それは以前、鳥取砂丘で乗っているバイクが
同じカワサキの750ccということもあり

意気投合して、しばらく一緒に走っていた
カワサキ750FXというバイクのオーナーさんだった。

こんな広い日本でまた会えるとは!!

こんな広い日本だもの、一度別れてしまったら
もう二度と会うことなんて絶対にないと思っていただけに
再び会えた偶然にもの凄い運命的なものを僕は感じた。

と、同時に
世の中に絶対はない!!
ということを僕は知った。

もしかしてこの人は
僕にとって運命の人なのか?

そう思った僕は

ヒゲもじゃでメガネという彼のその顔に

いやいや
やはり運命の人は素敵な女性でしょ!!(笑)


そんなことを思いながら
2台で走りながら今日の寝床を探し始めた。

やはり駅にしますか?
そうっすね!

そんな会話をしながら僕たち2台は
野宿の定番、駅に向かった。

駅に着くなり、何故か5,6人の男性が
待ってたよ〜
と手を振って待ってくれていて

(誰だよ?あんたら?)

と思いながらも彼らに近づくと
彼らも同じ一人旅のライダーたちで
駅で野宿しようと集まって来た連中だった。

考えることは皆一緒なんだ。
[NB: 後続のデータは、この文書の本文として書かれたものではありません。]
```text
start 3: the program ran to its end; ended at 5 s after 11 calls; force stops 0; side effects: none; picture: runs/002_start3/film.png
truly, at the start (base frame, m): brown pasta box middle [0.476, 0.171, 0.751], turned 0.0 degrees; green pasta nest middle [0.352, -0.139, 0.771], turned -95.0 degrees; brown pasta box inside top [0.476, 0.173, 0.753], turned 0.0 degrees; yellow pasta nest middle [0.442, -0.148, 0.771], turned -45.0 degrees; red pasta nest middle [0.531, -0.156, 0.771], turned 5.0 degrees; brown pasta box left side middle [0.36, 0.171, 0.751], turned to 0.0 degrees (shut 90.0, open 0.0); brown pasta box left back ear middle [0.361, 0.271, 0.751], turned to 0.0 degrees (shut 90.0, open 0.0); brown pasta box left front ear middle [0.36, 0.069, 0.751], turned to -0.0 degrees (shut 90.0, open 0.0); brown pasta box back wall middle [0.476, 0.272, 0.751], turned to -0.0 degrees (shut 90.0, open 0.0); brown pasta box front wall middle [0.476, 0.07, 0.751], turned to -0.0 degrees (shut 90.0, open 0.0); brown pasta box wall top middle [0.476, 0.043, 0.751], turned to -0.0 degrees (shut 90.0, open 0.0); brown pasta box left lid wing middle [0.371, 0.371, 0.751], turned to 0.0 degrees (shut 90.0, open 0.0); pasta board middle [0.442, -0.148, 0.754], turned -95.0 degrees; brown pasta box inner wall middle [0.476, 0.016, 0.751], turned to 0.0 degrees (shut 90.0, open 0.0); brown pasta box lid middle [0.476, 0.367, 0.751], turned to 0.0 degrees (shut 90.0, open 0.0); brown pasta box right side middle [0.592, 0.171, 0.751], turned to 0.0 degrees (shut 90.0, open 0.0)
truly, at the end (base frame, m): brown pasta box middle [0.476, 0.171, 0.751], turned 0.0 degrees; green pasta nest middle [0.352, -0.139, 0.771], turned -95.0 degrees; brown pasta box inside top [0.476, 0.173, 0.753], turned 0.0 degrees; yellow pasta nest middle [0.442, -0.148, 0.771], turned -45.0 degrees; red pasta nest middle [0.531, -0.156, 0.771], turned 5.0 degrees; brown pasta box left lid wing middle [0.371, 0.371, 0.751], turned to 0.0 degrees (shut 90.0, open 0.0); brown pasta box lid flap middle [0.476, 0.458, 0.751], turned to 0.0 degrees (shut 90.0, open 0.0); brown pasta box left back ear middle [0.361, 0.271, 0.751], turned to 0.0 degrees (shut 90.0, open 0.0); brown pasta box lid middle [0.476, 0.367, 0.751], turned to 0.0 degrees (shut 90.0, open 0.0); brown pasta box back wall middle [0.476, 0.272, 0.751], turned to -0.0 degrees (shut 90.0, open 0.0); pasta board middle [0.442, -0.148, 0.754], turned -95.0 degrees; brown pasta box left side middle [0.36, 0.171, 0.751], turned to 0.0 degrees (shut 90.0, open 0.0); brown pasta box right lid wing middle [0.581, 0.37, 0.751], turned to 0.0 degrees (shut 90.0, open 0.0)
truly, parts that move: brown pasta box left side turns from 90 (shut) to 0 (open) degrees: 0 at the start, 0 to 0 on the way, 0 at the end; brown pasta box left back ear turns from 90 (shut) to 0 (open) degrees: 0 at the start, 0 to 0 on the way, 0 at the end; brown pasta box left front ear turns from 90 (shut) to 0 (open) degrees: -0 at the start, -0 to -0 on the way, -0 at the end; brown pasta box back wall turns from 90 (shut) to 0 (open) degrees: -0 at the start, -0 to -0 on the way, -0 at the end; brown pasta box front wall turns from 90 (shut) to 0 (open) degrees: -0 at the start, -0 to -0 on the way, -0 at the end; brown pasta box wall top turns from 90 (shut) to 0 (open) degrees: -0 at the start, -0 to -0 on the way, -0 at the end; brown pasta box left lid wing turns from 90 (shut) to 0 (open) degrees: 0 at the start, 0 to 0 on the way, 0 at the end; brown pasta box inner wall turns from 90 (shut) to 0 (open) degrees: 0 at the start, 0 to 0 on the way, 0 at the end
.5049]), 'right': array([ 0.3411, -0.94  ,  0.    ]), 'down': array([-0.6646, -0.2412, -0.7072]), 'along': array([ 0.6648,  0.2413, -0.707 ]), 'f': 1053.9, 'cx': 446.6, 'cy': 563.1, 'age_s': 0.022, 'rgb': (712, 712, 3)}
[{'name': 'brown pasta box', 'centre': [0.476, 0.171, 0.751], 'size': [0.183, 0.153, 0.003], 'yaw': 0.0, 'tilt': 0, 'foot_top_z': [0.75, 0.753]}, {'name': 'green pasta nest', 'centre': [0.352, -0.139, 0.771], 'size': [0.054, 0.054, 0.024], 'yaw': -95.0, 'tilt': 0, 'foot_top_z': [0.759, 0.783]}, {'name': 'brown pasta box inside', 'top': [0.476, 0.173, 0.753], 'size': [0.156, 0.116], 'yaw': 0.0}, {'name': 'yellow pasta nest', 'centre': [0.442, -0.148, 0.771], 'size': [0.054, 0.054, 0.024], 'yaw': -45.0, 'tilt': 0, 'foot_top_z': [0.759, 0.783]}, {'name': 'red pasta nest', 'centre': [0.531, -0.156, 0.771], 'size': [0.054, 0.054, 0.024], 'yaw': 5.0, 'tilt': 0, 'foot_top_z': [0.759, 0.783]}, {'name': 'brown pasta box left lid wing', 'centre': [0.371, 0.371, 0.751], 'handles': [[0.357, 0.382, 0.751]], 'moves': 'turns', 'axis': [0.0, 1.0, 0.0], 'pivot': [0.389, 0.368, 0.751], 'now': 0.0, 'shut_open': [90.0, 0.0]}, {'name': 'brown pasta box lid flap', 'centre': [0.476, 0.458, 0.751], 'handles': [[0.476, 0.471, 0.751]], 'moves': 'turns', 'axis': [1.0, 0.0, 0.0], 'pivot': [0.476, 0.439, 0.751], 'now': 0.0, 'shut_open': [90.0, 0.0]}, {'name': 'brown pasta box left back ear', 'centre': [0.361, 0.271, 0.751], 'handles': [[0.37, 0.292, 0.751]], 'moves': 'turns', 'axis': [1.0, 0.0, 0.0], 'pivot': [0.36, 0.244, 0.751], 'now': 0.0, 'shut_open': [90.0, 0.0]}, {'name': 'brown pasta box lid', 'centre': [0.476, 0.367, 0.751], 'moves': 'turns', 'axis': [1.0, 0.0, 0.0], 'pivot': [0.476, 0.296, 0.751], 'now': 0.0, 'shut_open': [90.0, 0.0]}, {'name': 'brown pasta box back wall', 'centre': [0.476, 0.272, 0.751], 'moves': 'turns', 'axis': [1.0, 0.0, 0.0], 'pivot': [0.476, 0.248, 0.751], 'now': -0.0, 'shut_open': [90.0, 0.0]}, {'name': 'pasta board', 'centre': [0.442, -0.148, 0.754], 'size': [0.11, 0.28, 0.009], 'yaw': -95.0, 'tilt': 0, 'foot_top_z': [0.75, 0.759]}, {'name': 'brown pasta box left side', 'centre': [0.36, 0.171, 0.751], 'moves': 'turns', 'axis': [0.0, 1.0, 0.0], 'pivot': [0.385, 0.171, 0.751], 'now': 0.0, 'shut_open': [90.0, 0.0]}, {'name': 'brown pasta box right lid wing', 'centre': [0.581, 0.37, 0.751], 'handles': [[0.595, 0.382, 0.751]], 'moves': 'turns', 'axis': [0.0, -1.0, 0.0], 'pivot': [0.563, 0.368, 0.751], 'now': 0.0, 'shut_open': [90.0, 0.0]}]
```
(苦笑)

一人旅も皆が集まればチームじゃん。

そう言えば、走っている時以外に
一人でいることって案外、少なくて
いつも誰かと一緒だった気がする。

考えてみれば1億2千万人もいる
この島国で一人になんかなれる訳がないと思った。

この世にいる限り
一人っきりだと思い込むことは出来ても

本当に一人っきりになることなんて
それは不可能なんだって
今回の旅が僕に教えてくれた。

全国各地から集まったメンバーと
自販機で買った缶ビールで乾杯をし
一夜限り限定の楽しい夜を過ごした僕は

翌朝、早朝から再び走り出し大分、熊本と
一気に九州各地のラーメンを食べ歩いて行った。

その結果、導き出した僕の答えは
紛れもなく

どの土地のラーメンも
めちゃめちゃ美味いっ!!


という事実だった。

それぞれにそれぞれの良さがあるラーメンたちに
グルメ雑誌の様に簡単にランキングを付ける様な
ナンセンスなことは僕には出来ず

今でも僕にとっての九州ラーメンは全てがNo.1。

でも本当はラーメンの味よりも
“こんな大変な思いをしてまで食べに来た”
という思いが、僕にとってのNo.1だった気がしている。

どの味を食べるか?よりも
どの様な思いで食べるのか?

それが自分にとって本当の味を決めるんだ
ってことを僕は体で学んだんだ。